Siempre me ha encantado el buen humor, los relatos chistosos, las imaginaciones graciosas, las exageraciones bromistas, las analogías ocurrentes y todas las condiciones y circunstancias que resulten jocosas gracias a la ingeniosidad de la gente.
Desde muy chico trataba de acumular ―en ese entonces valiéndome únicamente de la memoria― el mayor número de cuentos posibles para repetirlos ante los amigos cada vez que se presentaba la oportunidad. Aun de adulto, he preservado la costumbre; aunque, para esta época, por el rol social y profesional, las condiciones para relatar chistes ―ahora son anécdotas― deben ser prudentemente detectadas, para evitar ser calificado de impertinente, desubicado y hasta de irreverente; dependiendo de “la seriedad” de los escuchas.
Aunque, en este campo de los chistes, es muy común, usual y demasiado típico, el famoso cuento flojo. Aquel que hace reír por condescendencia con el relatante, por enojo, por lástima con el relator, por la extrema simpleza de lo escuchado, o por lo que sea… menos por la comicidad del relato. ¡Vaya trabajo tan grande tener la selección de un menú de buenas historietas graciosas, capaces de robar verdaderos momentos de incontenible hilaridad en los oyentes!
Desde hace unos seis (6) años, opté por hacer un archivo de cuentos, de manera escrita. Empecé a llevar a mi archivo todo aquello que tuviera carácter divertido; o, supuestamente, divertido. Durante este lapso direccioné hacia mi famoso archivo, cuentos que escuché en reuniones sociales, en fiestas, en cócteles, en paseos y en asados. También, sin estar solicitándoselo, los amigos me hicieron llegar al buzón electrónico uno que otro contenido con algún grado de ocurrencia; para muchos es conocido el tráfico de chistes por las redes de La Internet. Estos chistes de origen cibernauta, también pararon en mi colección.
Llegó el momento que tenía reunidos cerca de setecientos (700) presuntos chistes… me puse, entonces, en la tarea de revisarlos y someterlos a un primer ejercicio de filtrado… ¡y qué chasco!... la mayoría, flojos, flojos por excelencia. Eliminé y eliminé, efectué como tres o cuatro depuraciones.
Al final me quedé con un buen grupo de pendejadas, y fue cuando me dije “no es justo que este material esté guardado solo para la diversión del suscrito…” y he aquí que resulté, en consecuencia, metido en otro problema: hacer un libro con ese material: “¡Cómo carajos voy a hacer un libro con unos relatos en lenguaje tan bárbaro, tan vulgar!...” fue lo primero que pensé.
Y ahí si fue cuando vino la verdadera faena de depurar, sanear y refinar. Pues la compilación, en bruto, era verdaderamente agreste. Ahora, ya terminado y debidamente retocado, el repertorio quedó en condiciones de llegar a sus manos, apreciado y respetable lector.

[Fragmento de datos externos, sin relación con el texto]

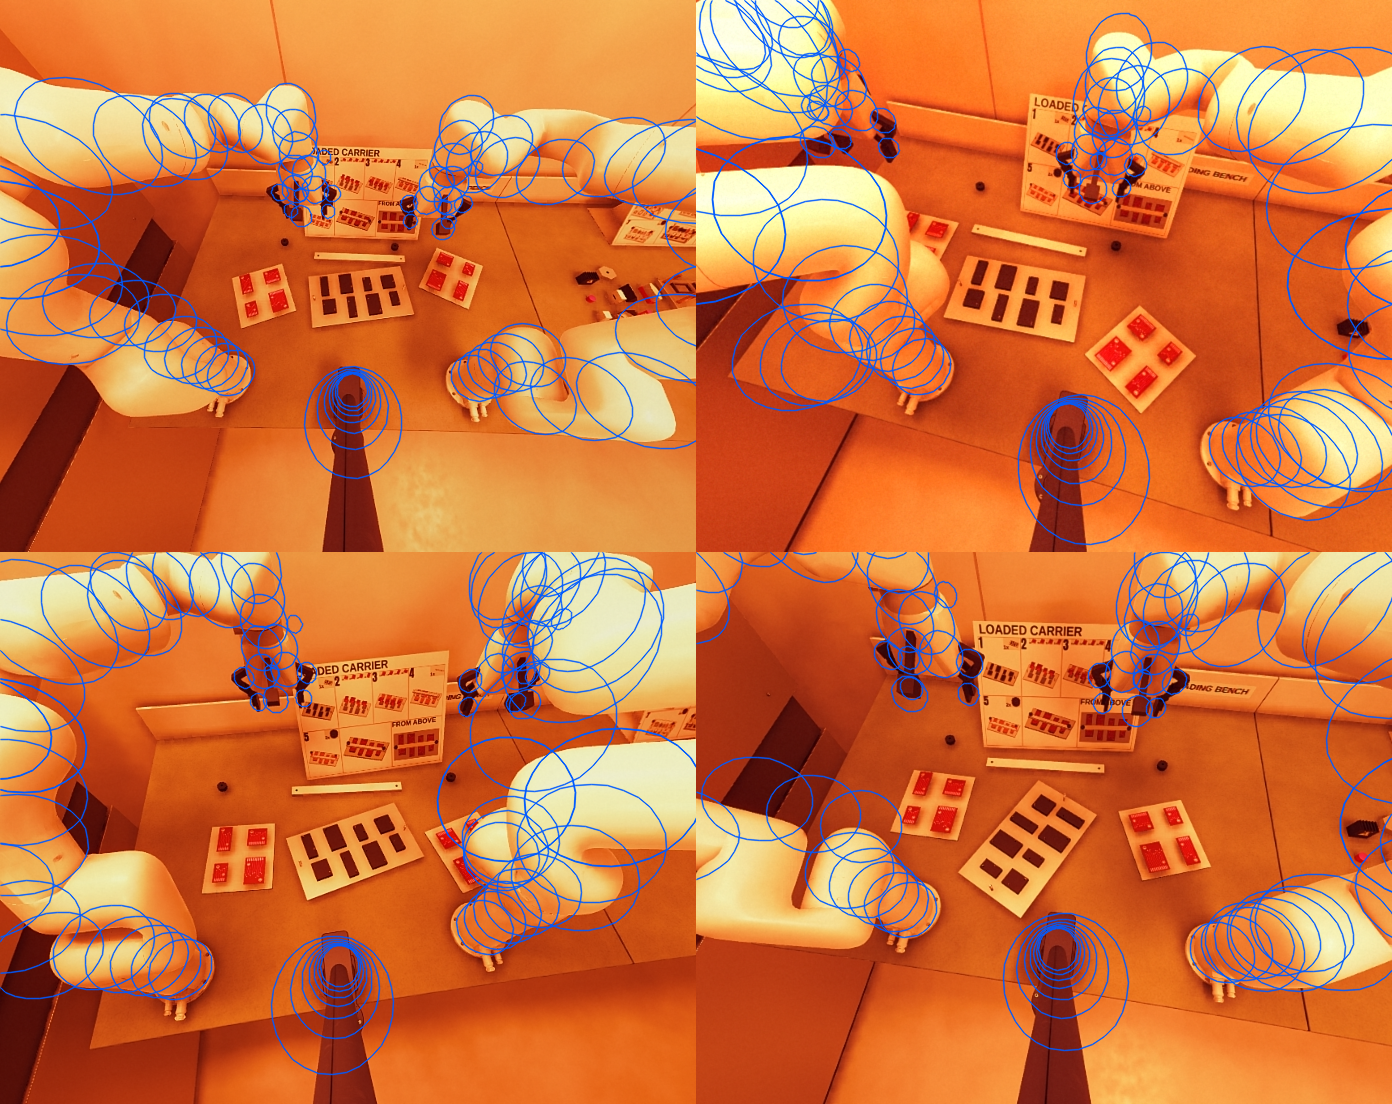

No sobra advertir que tampoco es que ahora sea del nivel de una tratado de Filosofía Aristotélica. No, aún contiene, moderadamente, algunos vulgarismos y modismos un tanto lenguaraces que debía, necesariamente, dejar para no dar al traste con el impacto saleroso y chispeante de una determinada narración.
Considero importante dejar en claro que este libro es una compilación; luego, no son de mi autoría las diferentes narraciones y cuentos aquí presentados. Lo que sí es mío es el aderezo, el maquillaje: gramatical, de redacción, de coordinación, de sintaxis, de aplicación de eufemismos, de reorganización de ideas, de ortografía; y la compilación propiamente dicha, desde luego.
Confío, con este libro, ofrecer un minúsculo grano de arena que propenda por el buen humor y el buen genio de mis apreciados lectores.